At that point, McCain emphasized that he wouldn’t embrace any campaign tactics that didn’t accord his opponent (whomever it will eventually be) with the appropriate level of respect. Many pundits scratched their heads, pointing to a perceived politically-correct RNC who had cautioned its membership against saying anything that could be construed as racist or sexist.

So what’s with this tone of restraint? Shouldn’t McCain’s campaign hammer away at Hillary and remind voters why they don’t like her? Shouldn’t he define “the Messiah” before the media can?
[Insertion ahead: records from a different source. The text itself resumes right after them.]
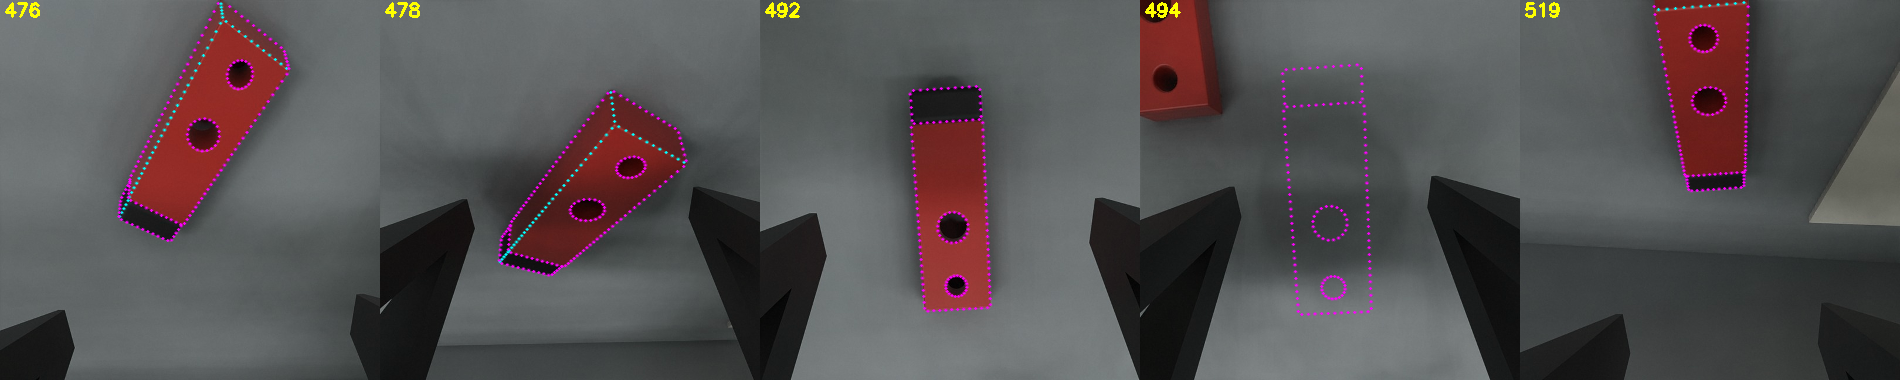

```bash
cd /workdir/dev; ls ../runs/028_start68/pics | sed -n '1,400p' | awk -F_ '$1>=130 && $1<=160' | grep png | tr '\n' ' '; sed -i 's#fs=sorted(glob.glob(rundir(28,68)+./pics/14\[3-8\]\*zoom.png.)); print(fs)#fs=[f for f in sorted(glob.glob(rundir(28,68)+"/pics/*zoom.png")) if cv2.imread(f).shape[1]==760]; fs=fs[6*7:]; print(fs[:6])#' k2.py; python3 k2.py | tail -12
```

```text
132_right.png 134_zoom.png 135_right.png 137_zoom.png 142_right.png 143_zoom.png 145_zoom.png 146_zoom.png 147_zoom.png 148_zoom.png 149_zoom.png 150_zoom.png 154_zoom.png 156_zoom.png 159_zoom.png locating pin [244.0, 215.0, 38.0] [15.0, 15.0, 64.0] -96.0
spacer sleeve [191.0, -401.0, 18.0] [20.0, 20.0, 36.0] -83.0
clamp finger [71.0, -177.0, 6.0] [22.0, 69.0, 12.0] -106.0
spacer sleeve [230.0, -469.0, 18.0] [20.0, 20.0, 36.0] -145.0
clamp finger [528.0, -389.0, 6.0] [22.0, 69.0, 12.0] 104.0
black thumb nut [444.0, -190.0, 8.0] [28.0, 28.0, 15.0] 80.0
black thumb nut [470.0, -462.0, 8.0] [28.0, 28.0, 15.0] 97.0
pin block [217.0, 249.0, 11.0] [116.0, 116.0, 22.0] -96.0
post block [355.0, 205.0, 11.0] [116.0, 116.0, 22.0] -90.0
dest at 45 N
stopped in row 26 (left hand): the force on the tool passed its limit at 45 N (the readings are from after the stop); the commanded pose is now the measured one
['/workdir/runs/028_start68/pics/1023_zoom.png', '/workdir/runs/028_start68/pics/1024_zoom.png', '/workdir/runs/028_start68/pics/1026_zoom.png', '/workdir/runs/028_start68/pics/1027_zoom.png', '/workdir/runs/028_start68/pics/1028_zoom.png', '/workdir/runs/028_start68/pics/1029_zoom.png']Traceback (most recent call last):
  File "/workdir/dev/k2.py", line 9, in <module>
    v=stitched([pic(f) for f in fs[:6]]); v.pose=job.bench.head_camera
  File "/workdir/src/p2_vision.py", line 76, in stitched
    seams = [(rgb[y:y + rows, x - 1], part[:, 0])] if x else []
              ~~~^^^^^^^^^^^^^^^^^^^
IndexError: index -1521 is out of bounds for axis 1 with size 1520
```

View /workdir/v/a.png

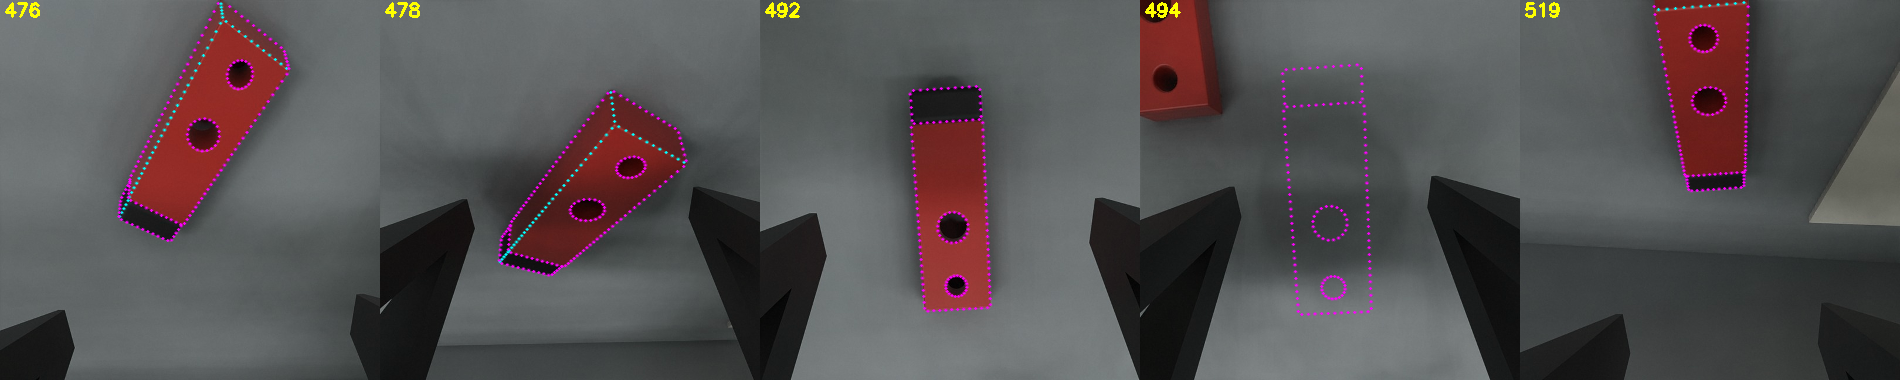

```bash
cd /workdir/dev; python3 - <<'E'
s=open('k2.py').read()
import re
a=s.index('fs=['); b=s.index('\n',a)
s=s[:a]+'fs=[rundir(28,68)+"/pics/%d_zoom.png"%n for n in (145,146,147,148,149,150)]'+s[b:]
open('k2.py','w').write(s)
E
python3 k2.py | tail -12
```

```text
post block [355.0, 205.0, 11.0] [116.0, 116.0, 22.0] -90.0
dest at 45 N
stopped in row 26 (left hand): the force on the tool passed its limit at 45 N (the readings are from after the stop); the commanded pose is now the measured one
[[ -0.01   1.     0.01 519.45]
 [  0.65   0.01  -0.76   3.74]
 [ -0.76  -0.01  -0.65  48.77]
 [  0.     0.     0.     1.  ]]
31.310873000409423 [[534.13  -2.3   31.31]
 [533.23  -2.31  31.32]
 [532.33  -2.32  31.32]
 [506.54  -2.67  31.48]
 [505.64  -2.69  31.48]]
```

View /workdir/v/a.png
Well, first of all, it would be wise to follow the maxim of not interfering when your opponent (in this case opponents) are doing damage to themselves (in this case each other). Certainly, this would seem to be a shrewd tactical move. But for John McCain it’s more than that. He truly has a distaste for the attack ad, the innuendo and the smear which for most politicians are staples of their communications arsenal. Anyone who’s read McCain’s books can understand the value he places on honor. In fact, I daresay it’s one of the qualities that help him garner so many votes in the primary process.
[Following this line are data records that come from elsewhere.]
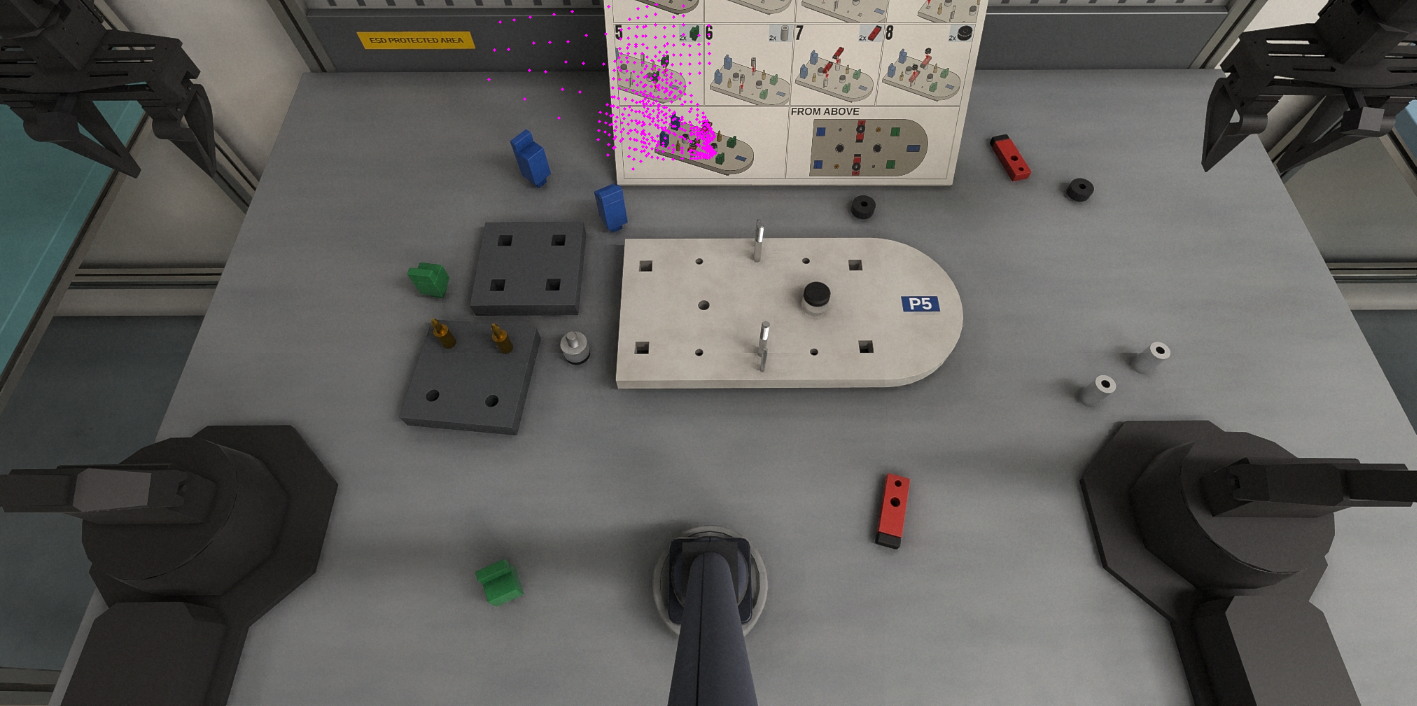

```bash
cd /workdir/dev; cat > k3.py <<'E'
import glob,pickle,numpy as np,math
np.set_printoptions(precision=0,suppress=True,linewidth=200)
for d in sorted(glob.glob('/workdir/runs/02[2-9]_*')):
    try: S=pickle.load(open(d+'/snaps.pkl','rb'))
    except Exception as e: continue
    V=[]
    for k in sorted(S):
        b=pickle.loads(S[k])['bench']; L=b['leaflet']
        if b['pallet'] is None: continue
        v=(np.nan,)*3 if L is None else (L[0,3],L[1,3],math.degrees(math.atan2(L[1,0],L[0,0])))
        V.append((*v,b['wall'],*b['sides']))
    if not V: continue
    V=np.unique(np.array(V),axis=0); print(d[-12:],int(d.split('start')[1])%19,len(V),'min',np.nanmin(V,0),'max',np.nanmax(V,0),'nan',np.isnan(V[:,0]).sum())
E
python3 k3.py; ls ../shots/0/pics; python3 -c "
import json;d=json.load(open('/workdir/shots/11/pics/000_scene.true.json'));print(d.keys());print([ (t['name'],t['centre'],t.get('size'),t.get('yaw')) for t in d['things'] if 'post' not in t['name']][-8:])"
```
McCain is a decent man. To many in his party (yours truly included), he’s a royal pain in the arse. But even his opponents get that he is a man who lives (or at least aspires to live) to a standard of decency that usually results in getting oneself politically eaten alive. It didn’t help in the face of the Bush machine in 2000, though I would argue that that race was Bush's to lose anyway. But just as he professes that he’d rather lose a campaign than a war, John McCain would rather lose a campaign honorably than win it dishonorably. Don’t underestimate how appealing this is to the block of voters who will decide this election in November. He weathered a hotly contested open primary process after his campaign was all but declared dead in the water. McCain is a survivor. He won’t draw first blood. He’ll extend his hand in fairness. But when attacked, he’ll respond. And as Mitt Romney discovered, he’ll strike to kill. Not a bad quality in a Commander-In-Chief.
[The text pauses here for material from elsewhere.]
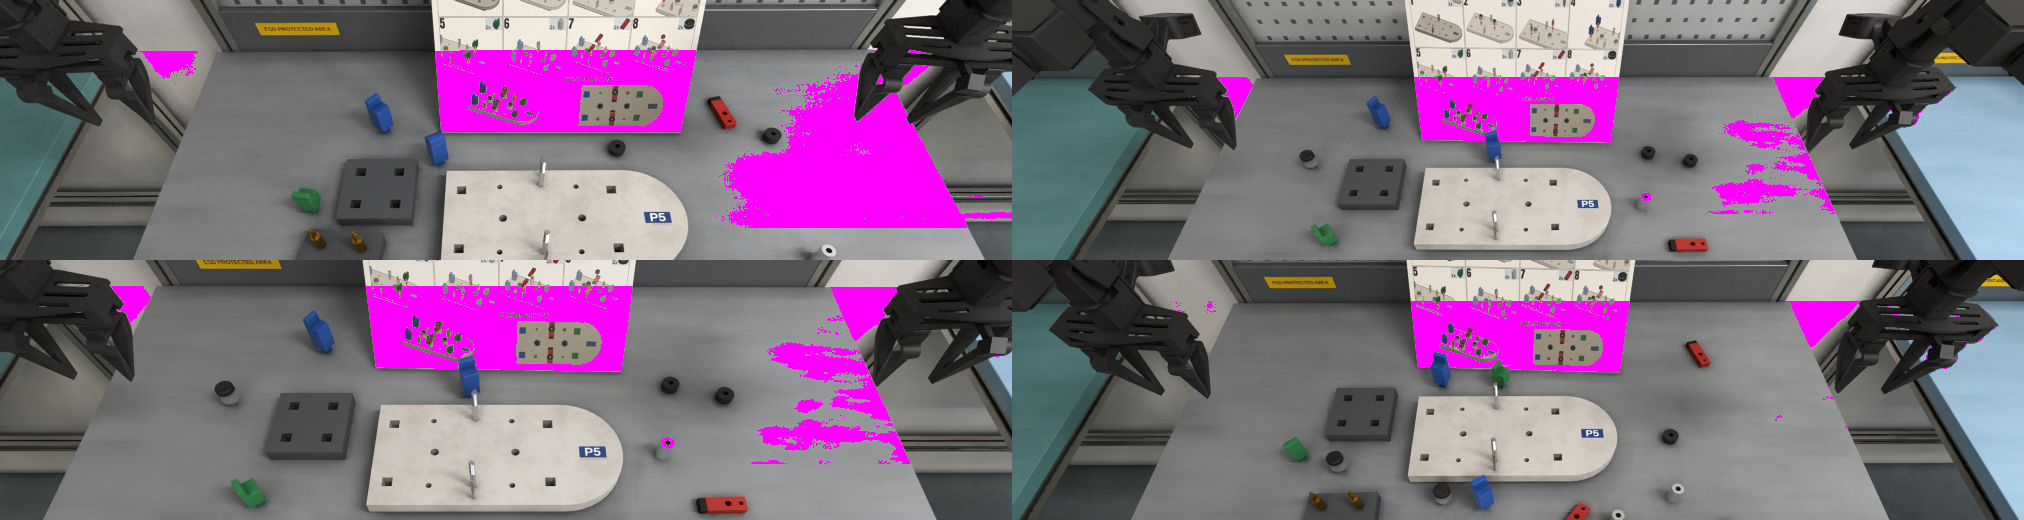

The last two elections have been filled with such partisan rancor that we’ve become, as most pundits like to say, a 50/50 nation – polarized into red and blue states. Campaigns seemed to be run more on personality than policy. In 2004, we had the smirking Chimperor v. the haughty French looking flip-flopper. Ronald Reagan won elections based on ideas more than partisanship. It’s what got him the votes of independents and the “Reagan Democrats”. In this way, McCain is following in the Gipper’s footsteps.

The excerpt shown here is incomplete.